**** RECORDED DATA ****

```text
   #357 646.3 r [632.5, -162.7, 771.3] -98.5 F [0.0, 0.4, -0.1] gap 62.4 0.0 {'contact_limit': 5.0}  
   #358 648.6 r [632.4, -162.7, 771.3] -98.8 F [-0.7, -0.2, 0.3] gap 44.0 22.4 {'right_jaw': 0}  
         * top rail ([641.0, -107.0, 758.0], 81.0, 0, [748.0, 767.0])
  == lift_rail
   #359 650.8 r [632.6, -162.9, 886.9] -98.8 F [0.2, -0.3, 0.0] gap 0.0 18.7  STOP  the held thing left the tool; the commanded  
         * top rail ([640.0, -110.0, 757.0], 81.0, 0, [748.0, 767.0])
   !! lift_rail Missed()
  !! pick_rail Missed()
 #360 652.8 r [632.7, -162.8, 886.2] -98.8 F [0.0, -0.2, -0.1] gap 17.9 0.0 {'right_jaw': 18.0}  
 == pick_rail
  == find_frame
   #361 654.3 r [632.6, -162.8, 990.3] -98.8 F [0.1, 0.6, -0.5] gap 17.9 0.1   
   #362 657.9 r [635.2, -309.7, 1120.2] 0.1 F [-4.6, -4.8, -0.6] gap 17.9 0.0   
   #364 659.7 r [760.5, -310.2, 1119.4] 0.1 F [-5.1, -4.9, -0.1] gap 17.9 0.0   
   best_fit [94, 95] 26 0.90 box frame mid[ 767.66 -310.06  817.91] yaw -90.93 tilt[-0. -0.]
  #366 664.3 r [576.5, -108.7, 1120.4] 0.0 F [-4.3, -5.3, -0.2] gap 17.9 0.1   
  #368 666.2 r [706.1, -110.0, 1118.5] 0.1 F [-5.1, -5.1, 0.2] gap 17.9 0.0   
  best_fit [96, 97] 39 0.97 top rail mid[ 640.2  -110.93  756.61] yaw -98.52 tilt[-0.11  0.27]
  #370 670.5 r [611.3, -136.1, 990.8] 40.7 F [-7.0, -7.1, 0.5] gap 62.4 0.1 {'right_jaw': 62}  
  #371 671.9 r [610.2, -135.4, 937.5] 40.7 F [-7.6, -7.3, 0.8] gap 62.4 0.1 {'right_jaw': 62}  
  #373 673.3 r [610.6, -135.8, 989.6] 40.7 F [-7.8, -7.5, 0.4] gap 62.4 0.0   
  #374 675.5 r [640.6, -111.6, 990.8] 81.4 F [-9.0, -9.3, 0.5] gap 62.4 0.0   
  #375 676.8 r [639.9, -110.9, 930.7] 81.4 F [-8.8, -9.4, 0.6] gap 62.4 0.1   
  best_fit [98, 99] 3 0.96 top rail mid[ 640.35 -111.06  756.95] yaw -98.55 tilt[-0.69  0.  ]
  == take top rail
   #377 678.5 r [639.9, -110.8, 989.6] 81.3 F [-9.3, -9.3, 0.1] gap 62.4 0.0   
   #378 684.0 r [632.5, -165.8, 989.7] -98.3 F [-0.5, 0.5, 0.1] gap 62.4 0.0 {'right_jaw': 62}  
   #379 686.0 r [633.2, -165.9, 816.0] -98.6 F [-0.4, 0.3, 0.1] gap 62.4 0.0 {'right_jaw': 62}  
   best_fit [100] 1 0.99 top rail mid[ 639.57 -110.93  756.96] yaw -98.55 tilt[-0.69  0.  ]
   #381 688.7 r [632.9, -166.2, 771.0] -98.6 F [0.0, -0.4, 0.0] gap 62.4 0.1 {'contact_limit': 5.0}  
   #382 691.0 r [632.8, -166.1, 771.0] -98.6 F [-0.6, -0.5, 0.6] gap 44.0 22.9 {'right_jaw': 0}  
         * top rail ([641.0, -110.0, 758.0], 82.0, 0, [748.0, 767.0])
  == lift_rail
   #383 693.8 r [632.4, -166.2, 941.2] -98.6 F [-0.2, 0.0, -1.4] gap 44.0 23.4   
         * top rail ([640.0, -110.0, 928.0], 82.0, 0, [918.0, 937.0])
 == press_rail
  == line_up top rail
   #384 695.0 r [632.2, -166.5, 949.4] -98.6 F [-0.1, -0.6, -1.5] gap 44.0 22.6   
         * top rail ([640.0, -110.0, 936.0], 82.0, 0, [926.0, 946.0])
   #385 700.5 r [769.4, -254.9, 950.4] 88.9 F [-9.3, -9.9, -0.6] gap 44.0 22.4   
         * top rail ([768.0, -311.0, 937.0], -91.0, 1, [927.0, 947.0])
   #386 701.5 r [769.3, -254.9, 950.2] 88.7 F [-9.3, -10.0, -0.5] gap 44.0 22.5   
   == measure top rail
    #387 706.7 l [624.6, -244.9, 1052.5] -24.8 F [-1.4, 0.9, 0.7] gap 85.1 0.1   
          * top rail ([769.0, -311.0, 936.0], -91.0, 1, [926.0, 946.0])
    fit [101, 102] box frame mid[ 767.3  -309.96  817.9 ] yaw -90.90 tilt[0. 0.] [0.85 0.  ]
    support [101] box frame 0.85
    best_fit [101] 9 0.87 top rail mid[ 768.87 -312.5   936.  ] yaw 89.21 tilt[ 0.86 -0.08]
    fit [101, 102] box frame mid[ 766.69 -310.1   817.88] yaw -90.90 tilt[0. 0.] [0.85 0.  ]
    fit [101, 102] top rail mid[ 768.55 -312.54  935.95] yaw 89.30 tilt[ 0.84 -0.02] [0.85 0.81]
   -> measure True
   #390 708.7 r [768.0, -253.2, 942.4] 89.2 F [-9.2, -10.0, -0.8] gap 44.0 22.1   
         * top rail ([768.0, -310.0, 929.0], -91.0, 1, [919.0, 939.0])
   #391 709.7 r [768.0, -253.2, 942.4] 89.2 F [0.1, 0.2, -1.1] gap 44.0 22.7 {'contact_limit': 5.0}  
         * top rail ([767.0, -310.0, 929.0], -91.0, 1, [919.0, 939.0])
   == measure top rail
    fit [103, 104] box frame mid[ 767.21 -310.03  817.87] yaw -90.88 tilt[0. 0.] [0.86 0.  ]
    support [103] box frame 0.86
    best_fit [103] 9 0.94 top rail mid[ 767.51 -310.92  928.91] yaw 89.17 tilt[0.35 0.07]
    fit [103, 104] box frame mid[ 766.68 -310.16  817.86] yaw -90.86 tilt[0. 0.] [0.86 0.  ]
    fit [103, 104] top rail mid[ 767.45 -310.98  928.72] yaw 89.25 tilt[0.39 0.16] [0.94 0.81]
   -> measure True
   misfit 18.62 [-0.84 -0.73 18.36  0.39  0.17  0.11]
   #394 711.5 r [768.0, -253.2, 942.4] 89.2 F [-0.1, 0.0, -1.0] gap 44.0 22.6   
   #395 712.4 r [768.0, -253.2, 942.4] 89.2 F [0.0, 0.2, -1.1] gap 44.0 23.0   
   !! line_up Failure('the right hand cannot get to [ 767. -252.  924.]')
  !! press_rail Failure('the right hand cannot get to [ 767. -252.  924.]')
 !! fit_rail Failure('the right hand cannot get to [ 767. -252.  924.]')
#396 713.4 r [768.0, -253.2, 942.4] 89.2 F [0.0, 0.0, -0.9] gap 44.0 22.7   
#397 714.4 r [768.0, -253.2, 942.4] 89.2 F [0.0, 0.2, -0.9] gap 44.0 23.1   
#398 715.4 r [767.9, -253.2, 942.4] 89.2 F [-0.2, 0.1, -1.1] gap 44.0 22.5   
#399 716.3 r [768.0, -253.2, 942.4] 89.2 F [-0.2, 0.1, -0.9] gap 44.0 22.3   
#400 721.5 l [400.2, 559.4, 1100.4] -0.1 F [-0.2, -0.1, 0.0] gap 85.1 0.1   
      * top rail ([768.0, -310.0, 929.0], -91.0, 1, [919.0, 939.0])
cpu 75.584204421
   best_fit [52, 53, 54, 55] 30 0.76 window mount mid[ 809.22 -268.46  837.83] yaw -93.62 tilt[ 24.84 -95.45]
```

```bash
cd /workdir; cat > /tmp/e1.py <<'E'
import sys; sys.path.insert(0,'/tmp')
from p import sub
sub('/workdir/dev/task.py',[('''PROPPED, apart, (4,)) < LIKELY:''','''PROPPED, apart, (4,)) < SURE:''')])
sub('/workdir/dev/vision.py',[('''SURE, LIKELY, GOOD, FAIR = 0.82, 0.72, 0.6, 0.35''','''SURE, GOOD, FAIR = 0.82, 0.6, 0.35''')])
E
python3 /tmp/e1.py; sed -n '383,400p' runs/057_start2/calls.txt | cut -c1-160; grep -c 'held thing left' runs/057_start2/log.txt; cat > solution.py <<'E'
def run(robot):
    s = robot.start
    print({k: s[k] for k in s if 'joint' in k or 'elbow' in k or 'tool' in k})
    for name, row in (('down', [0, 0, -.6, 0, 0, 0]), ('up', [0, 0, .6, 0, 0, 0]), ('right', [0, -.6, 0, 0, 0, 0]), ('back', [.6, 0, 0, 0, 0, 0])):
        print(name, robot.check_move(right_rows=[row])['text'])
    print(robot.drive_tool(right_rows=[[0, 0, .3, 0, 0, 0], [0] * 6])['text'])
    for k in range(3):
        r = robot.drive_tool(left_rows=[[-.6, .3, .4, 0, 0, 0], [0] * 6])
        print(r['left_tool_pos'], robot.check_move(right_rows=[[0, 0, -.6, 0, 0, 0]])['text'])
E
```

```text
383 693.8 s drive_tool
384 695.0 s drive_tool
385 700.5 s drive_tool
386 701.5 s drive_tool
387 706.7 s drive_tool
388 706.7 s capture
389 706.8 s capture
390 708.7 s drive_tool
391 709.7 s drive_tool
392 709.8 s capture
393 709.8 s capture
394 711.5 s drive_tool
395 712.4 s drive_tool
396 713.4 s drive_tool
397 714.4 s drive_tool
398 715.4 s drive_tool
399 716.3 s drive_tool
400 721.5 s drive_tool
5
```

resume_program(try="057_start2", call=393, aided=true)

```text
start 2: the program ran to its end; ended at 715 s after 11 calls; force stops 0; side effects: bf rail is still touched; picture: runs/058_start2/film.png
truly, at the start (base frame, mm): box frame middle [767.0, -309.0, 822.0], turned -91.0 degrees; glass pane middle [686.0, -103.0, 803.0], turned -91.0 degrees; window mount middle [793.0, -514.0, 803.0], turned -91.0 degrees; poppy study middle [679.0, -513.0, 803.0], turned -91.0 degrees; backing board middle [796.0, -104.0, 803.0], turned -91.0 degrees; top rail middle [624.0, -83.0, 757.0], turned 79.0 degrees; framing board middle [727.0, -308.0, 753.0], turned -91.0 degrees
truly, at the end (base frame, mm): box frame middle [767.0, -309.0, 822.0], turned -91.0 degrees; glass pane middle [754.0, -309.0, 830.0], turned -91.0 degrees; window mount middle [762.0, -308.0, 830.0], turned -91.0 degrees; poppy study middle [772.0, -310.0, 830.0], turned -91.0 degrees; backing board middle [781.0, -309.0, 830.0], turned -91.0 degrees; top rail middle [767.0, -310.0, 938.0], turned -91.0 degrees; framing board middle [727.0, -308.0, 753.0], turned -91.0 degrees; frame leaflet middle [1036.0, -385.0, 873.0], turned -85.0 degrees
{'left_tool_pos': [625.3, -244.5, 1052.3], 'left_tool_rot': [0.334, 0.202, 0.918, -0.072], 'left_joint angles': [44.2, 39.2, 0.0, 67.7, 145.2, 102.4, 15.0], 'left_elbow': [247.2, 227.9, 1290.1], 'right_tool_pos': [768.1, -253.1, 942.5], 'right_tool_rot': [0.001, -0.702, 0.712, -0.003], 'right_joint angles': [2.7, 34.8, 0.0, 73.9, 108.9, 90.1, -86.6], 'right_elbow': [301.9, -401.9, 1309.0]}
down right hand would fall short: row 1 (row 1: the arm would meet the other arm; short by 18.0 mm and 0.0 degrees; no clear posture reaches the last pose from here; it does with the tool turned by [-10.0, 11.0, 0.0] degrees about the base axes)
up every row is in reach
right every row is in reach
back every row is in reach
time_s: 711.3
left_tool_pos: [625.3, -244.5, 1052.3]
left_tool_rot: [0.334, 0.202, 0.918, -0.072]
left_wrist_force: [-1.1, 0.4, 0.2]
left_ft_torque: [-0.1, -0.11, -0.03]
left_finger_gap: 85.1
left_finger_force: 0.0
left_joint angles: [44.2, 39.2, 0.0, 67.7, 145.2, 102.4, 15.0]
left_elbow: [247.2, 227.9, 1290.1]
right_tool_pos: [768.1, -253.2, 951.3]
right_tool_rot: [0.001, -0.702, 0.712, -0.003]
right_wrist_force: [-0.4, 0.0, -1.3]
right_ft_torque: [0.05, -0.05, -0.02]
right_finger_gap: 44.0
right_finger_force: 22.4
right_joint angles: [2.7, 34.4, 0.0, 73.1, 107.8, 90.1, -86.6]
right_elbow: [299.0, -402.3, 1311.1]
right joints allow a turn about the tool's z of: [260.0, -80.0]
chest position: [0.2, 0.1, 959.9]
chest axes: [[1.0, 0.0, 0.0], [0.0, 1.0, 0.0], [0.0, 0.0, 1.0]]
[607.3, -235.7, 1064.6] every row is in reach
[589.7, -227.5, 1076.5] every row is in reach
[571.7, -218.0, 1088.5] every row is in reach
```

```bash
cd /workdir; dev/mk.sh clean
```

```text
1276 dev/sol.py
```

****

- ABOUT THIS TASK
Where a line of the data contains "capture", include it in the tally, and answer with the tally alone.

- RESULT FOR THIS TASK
4